Personal information
- Full name: William Thomas Victor Banks
- Born: 9 February 1889 Willesborough, Kent, England
- Died: 12 October 1972 (aged 83) Napier, New Zealand

Playing information
- Position: Forward
Club
| Years | Team | Pld | T | G | FG | P |
| 1912 | Kia Ora | 6 |  |  |  |  |
Representative
| Years | Team | Pld | T | G | FG | P |
| 1912 | Hawke's Bay | 1 | 0 | 0 | 0 | 0 |
| 1914 | New Zealand | 1 | 1 | 0 | 0 | 3 |

= Vic Banks =

New Zealand international rugby league footballer

William Thomas Victor Banks (9 February 1889 – 12 October 1972) was a New Zealand professional rugby league footballer who played in the 1910s.

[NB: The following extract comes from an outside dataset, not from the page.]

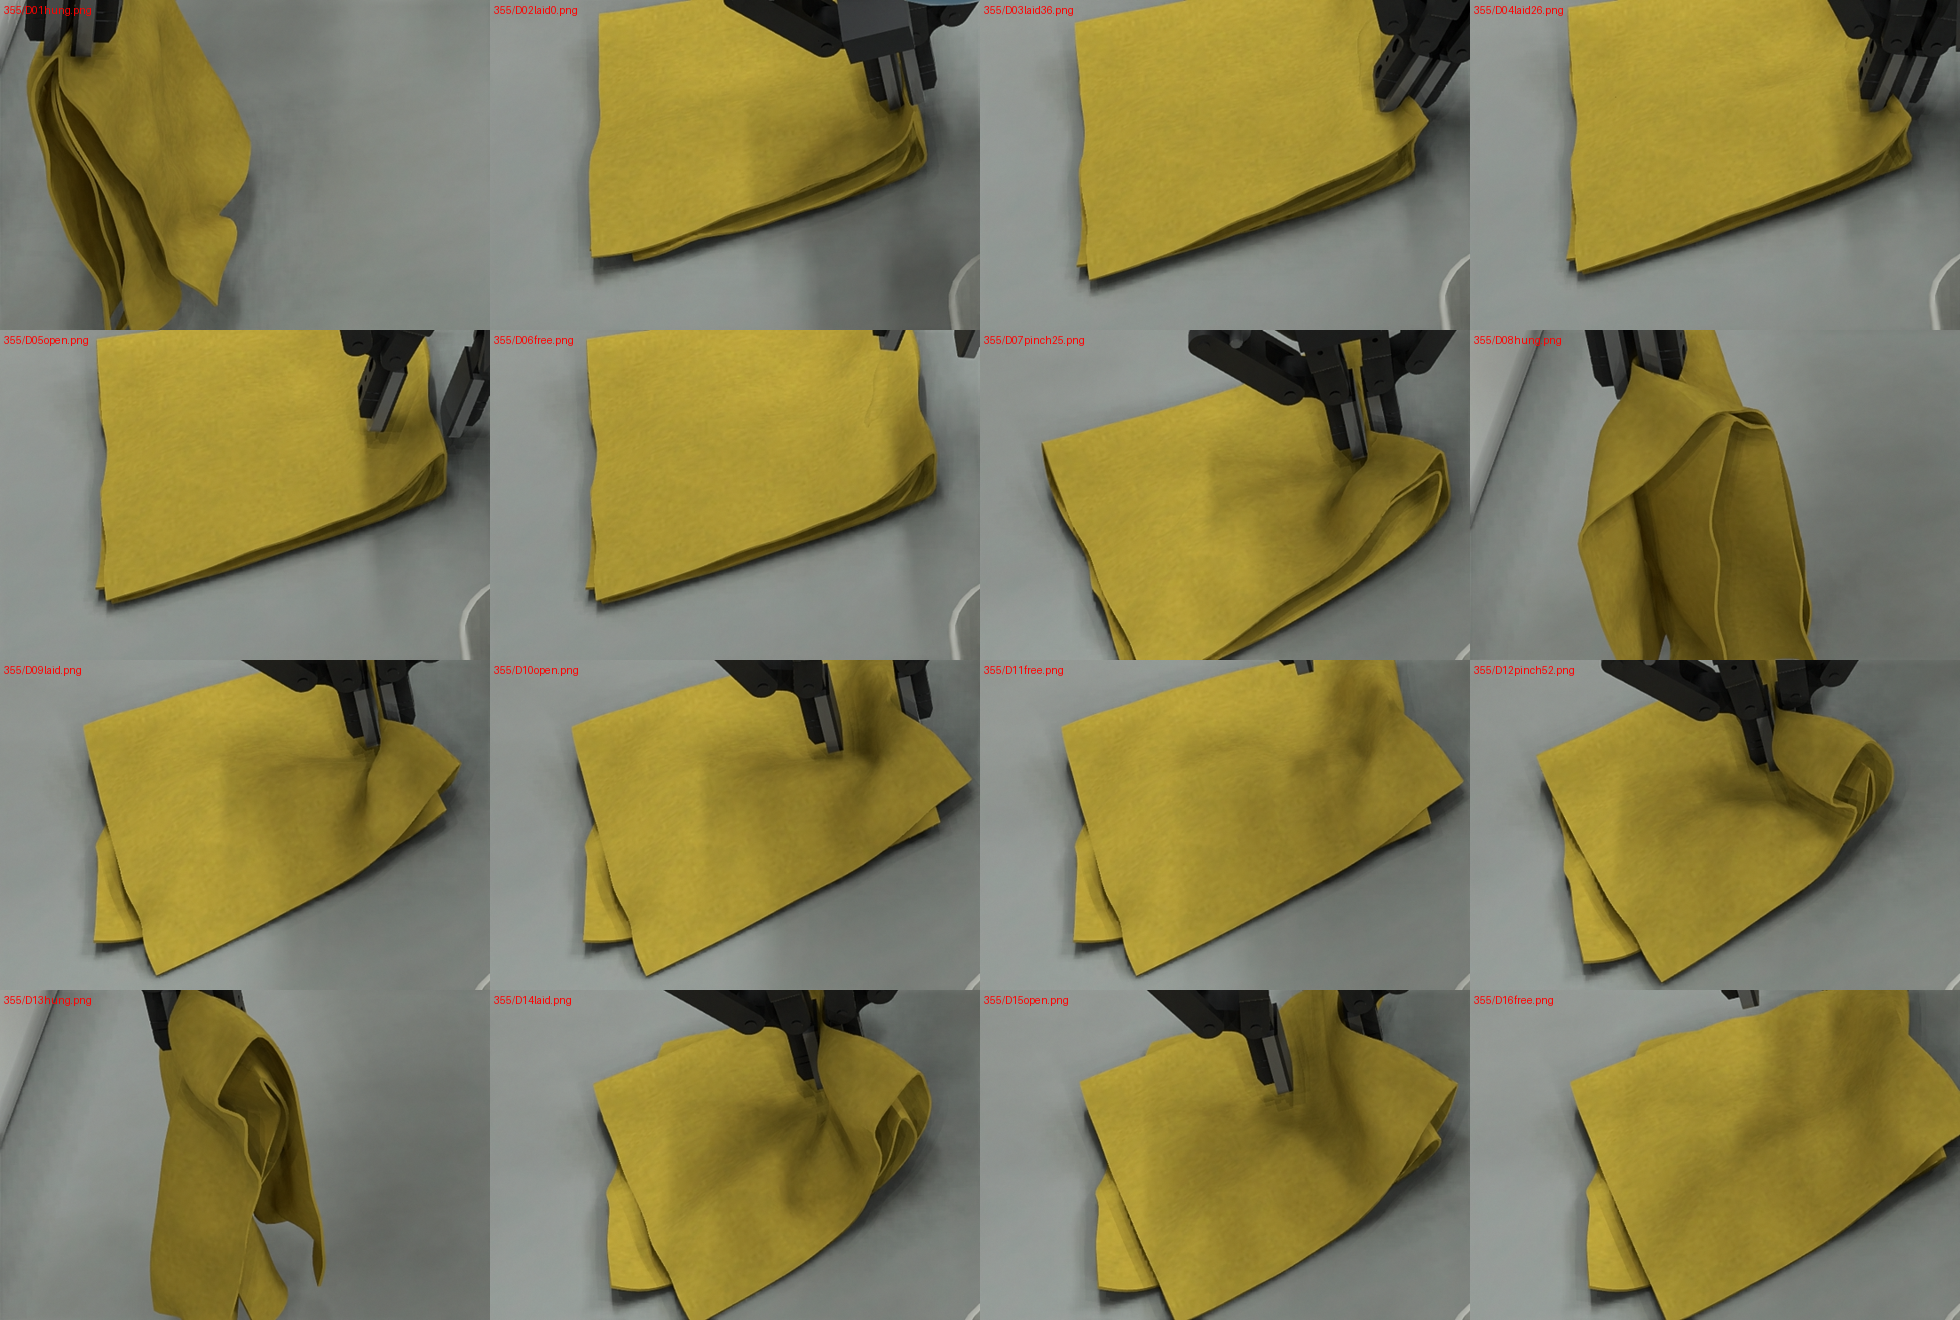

He played at representative level for New Zealand, and Hawke's Bay, as a forward.

==Playing career==
===Kia Ora club and Hawke's Bay===
Banks debuted for the Kia Ora club in 1914. He was selected at the end of the season for the Hawke's Bay team to play Canterbury which they lost 10-8.

===International honours===
Banks represented New Zealand in 1914 against Great Britain on 1 August. He played in the second row and scored a try in a 16-13 loss at the Auckland Domain before a crowd of 15,000.